Figure 1 is intended to illustrate how a plan might look. The example is of a unit plan, two years old, with one major asset requiring refurbishment every 14 years, and another every 23 years. Also included, as asset 1, are those minor maintenance activities that occur every year and can be accurately costed. This example should serve to illustrate an approach consistent with S 82. In this hypothetical scenario, in year 9, the OC amends its plan to include the acquisition of some new property, which will require major maintenance every 8 years. No provision has been made in the sinking fund prior to that time. The new property will benefit owners from that time on, but owners have derived no benefit prior to the acquisition.
The strategy adopted in Figure 1 is that as each major asset is refurbished or replaced, the accumulation of funds towards its next refurbishment or replacement begins, with (in this case) in addition, the amounts required to service a loan taken out to finance the purchase of the new asset as well as the contribution for its maintenance which from then on will be catered for in the same way as the other assets. Figure 1 shows 4 separate elements:
Asset 1, in which it is assumed that the levy is collected and spent each year with no contribution to the accumulation in the sinking fund;
Asset 2, which starts with an opening balance of $6,500 and an estimated requirement to increase that balance to $50,000 by year 12; and then to start raising funds toward its next overhaul in year 26 and then towards its year 40 overhaul and so on;
Asset 3, which starts with an opening balance of $6,000 and an estimated requirement to increase that balance to $75,000 by year 21, and then commence raising funds towards its next overhaul, which will be due in year 44; and.

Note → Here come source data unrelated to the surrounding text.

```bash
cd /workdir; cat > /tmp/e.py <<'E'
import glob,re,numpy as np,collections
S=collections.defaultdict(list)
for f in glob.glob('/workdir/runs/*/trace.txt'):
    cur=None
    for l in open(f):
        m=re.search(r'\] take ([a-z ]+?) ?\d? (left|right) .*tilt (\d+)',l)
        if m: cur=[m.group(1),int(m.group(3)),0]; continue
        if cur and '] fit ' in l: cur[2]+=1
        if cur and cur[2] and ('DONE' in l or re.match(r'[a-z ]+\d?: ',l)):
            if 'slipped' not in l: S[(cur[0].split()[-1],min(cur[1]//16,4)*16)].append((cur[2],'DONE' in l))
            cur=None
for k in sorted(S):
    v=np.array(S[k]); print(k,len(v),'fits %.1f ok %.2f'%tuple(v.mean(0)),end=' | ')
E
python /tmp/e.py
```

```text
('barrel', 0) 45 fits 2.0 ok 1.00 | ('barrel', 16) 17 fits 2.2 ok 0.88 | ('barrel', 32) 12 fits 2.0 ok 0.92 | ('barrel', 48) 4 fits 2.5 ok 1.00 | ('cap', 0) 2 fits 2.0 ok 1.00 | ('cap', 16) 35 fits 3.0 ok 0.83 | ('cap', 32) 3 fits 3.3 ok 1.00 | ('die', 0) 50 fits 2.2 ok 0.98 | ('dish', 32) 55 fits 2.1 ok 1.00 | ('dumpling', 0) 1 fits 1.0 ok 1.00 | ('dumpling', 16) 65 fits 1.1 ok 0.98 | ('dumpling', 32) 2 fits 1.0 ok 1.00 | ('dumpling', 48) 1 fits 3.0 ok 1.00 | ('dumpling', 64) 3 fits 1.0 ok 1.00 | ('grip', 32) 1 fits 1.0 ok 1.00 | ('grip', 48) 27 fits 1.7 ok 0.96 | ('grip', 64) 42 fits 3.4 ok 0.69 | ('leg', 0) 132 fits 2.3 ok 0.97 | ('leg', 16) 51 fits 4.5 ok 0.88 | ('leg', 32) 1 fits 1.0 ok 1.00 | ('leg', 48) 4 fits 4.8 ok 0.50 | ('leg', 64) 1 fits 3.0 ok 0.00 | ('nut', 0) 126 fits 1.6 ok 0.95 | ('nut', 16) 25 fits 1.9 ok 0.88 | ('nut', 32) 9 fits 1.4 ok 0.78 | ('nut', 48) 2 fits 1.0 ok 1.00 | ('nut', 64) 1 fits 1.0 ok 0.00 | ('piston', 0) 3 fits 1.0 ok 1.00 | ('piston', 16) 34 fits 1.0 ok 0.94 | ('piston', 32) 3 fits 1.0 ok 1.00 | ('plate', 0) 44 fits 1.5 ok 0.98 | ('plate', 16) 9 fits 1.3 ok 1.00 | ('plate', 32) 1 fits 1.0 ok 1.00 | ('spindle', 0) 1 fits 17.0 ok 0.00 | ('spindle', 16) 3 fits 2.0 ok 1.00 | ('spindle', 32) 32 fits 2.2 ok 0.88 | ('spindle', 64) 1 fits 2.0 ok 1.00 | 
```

Asset 4, requiring expenditure of $25,000 in year 9, to be repaid over 15 years at 6% and with an expected maintenance expenditure of $5,000 at the end of 8 years, and each 8 years thereafter.
The chart also shows the effects of amendments to the plan to accommodate successive reviews and updating of cost estimates, and the benefits of interest earned on the accumulated fund. The total levy column shows how the major expenditures have been “averaged out” over the thirty years covered in the chart to arrive at the amount which each year should be divided among and levied on unit owners in accordance with their unit entitlements or a differential levy Rule.
The unexpected
The best laid plans can go awry and a major facility could need major refurbishment well before it is expected. For example a lift cage is damaged when furniture is being delivered or removed.
The OC has two ways to deal with this. Because the sinking fund contribution is to the fund not to a budget, the owners corporation has a strict liability under S24 to maintain the common property and the EC is required to rectify the problem speedily and the required repair is part of the out years of the sinking fund plan or are at least consistent with it, the EC can spend up to the balance of the fund in any one year to rectify the unexpected failure. A wise committee would tell owners what was happening and its implications for future contributions.
If further funds are required immediately, the EC can call a general meeting and request a further contribution, often called a special levy although this term does not appear in the Acts.
As the OC has a strict liability to maintain the common property and as a corporation cannot trade insolvent, owners must provide additional funds or the EC or a member of it should seek the appointment of an administrator to force the owners corporation back into financial probity. (Div 10 of the Act).